Initially, a lifestyle estate rules are created by the developer – when the land is first developed – and a Homeowner’s Association (HOA) is formed, generally when the first erf has been sold. Once voted in, directors and trustees have a right to amend the lifestyle estate rules to best serve the common interests of the community. However, the process the directors or trustees are obliged to follow, is vitally important to ensure the changed rules are valid, especially relating to the use and enjoyment of common areas.


There are many judgements on record relating to the validity and enforceability of the lifestyle estate rules and regulations that exist, contractually, between the HOA or body corporate, and the members of these associations.

Of significance is a recent matter where a member challenged the rights of the HOA of the Mount Edgecombe Country Club Estate to apply a maximum speed restriction for people using the roads in the community. It was implied that the HOA was, in fact, applying the rules as they relate to the National Road Traffic Act. The applicant deemed that this was unlawful.

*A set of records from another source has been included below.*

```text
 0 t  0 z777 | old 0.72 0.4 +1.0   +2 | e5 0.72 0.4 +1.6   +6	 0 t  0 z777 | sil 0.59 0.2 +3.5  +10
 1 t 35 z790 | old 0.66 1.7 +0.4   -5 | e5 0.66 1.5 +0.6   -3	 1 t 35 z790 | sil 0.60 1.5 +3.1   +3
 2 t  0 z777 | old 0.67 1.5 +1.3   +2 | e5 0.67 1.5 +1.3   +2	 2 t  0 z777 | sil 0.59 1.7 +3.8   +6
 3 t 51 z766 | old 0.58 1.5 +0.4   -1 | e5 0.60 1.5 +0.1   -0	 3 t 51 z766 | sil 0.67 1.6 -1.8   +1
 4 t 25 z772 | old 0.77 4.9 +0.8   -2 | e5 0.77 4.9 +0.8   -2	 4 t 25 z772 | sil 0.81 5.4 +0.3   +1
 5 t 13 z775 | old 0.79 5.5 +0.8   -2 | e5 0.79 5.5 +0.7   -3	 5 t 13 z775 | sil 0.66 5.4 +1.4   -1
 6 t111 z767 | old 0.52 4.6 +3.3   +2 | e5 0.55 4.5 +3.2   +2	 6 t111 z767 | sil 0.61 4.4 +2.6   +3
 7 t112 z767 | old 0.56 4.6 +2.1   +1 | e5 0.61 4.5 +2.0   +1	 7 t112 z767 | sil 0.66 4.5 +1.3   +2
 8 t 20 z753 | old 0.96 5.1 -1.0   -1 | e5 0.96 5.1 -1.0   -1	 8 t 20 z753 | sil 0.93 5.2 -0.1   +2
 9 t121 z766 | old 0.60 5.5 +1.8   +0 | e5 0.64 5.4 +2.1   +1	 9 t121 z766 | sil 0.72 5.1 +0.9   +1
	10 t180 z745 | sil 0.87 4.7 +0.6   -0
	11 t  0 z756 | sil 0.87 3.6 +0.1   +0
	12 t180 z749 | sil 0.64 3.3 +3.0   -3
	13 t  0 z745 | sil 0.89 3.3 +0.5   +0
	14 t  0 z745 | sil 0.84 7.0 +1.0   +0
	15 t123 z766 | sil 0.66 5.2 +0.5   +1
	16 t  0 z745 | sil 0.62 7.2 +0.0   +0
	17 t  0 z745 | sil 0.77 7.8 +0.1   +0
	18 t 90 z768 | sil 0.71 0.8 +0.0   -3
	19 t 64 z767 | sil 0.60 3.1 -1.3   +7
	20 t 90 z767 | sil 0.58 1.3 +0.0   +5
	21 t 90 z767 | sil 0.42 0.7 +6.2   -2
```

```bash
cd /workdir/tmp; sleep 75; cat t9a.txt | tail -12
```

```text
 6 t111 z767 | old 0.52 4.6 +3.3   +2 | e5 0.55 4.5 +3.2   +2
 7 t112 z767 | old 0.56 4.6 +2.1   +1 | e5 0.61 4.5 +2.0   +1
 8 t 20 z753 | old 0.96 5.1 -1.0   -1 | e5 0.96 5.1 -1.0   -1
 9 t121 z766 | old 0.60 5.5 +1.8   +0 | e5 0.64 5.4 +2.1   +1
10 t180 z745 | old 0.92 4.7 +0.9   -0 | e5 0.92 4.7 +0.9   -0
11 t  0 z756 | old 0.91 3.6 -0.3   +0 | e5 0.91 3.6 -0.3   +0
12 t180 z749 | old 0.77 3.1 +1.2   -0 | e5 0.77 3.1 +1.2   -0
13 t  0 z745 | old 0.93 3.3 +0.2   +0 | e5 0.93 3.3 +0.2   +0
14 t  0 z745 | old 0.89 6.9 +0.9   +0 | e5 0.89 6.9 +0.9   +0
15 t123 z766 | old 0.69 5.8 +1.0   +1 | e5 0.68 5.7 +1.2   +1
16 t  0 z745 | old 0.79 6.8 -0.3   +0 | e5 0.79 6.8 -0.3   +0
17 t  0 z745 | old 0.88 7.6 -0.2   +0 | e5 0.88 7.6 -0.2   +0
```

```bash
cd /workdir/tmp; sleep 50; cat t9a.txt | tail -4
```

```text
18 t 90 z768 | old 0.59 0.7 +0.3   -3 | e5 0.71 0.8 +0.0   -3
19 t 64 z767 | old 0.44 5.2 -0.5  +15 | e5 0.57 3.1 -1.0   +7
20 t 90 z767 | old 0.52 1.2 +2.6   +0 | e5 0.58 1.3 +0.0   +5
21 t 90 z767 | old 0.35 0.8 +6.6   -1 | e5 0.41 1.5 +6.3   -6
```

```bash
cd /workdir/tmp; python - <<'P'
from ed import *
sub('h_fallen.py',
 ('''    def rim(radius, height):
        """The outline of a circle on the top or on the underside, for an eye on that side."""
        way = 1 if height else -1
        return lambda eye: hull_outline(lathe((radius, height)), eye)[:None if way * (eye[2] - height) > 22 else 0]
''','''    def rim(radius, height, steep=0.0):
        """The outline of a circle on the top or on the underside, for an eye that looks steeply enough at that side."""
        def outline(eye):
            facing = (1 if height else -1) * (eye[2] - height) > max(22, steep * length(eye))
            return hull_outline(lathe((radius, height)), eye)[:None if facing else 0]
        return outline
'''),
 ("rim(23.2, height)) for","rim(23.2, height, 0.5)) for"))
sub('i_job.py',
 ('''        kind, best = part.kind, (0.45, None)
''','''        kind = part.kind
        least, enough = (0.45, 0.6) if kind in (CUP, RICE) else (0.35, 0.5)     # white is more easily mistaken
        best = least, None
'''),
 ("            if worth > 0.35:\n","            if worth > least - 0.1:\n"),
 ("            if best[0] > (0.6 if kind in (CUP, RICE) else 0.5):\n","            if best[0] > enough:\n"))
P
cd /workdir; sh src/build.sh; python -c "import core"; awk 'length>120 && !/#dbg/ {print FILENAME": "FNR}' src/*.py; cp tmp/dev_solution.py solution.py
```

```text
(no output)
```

In the view of the ARC, the judges in the Supreme Court of Appeal presiding over this matter, correctly ruled that the HOA was not applying any provisions of the Road Traffic Act, but merely applying the provisions of the contractually binding rules and regulations of the estate – the very same rules and regulations that every homeowner agrees to when they buy into the residential community.


It should always be safe to walk freely in an estate, where children may be playing in gardens that are not protected by walls, and it is for this reason that rules related to how one behaves when driving dangerously on the estate’s roads, for instance, are absolutely necessary. There will also be valid reasons for lifestyle estate rules with regard to aesthetics, security, the keeping of pets, and the use of facilities, etc. On saying this, however, all members of an HOA or body corporate have a right to question these rules.

Directors and trustees should check their rules and regulations against guidelines developed by the ARC, and while the voluntary services of directors and trustees are always valued, a robust knowledge of the law, and rules created per community, is vital and enforceable.